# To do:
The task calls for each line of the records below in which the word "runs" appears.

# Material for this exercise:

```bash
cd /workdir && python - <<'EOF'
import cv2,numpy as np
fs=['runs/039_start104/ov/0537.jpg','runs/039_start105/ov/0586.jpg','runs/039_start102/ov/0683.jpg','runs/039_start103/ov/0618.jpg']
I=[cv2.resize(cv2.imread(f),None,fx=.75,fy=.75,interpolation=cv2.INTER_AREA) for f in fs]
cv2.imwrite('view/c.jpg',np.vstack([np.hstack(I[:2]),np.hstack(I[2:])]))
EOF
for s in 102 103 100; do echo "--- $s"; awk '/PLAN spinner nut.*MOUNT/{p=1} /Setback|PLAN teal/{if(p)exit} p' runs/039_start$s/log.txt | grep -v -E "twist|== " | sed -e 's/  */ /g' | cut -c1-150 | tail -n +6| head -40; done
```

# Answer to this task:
fs=['runs/039_start104/ov/0537.jpg','runs/039_start105/ov/0586.jpg','runs/039_start102/ov/0683.jpg','runs/039_start103/ov/0618.jpg']
for s in 102 103 100; do echo "--- $s"; awk '/PLAN spinner nut.*MOUNT/{p=1} /Setback|PLAN teal/{if(p)exit} p' runs/039_start$s/log.txt | grep -v -E "twist|== " | sed -e 's/  */ /g' | cut -c1-150 | tail -n +6| head -40; done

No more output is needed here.